I find it annoying that many people were so bothered about "helping other people" and "not being selfish" before the vaccine - now they're alright (Jack), they don't have anything to say about the pandemic, helping other people and I feel left in the lurch regarding the effects of lockdown etc.

Our lives with young kids are definitely not back to normal.

OP posts:
Bonifacethethird · 14/07/2021 10:30

That's because loads of people who got it didn't actually get it for altruistic reasons but loved to wax lyrical about it and feel virtuous anyway.
So just an illusion of people caring about strangers. (This doesn't apply to everyone, but many)

Cornettoninja · 14/07/2021 10:37

I’m not surprised to be honest, but what does surprise me is how acceptable it has become to voice these kinds of opinions so openly. It’s incredibly rare for someone to do something purely for the benefit of others, it’s usually a happy side effect to personal gain.

Nobody is obliged to truly give a shit about anything but there was a social convention that you don’t verbalise that and leave those who do to get on with it.
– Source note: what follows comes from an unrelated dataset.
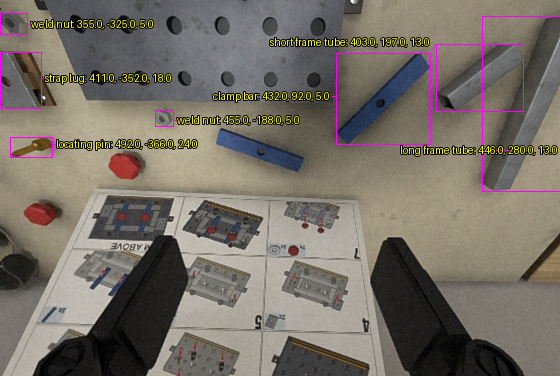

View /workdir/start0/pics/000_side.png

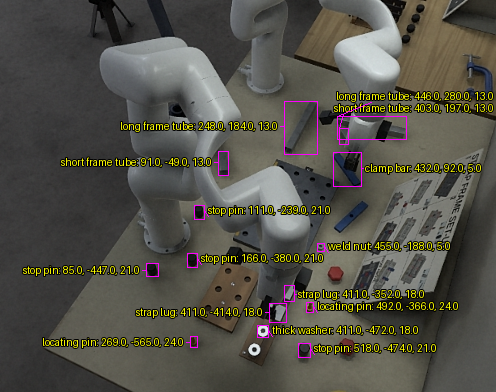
It concerns me that people are now very comfortable with saying they don’t care about the suffering of others. It feels like a very dangerous notion for society to become comfortable with.

Cooldryplace · 14/07/2021 10:41

I did it all at the time, I suppose because I kept believing it would be short term, but looking back I can't believe we all complied as well as we did.

Re the vaccine, I'm not even sure it's ethical to ask people who don't really need it (the young) to take a drug that does carry risks (albeit small) for the benefit of others. Although, I and my DC have had it, I'm not sure I really thought it through, especially for DC

Cooldryplace · 14/07/2021 10:47

It's true we never really do anything solely for the benefit of others. Even the most aulteristic are getting a lot out of it themselves, even if it's only a warm fuzzy feeling.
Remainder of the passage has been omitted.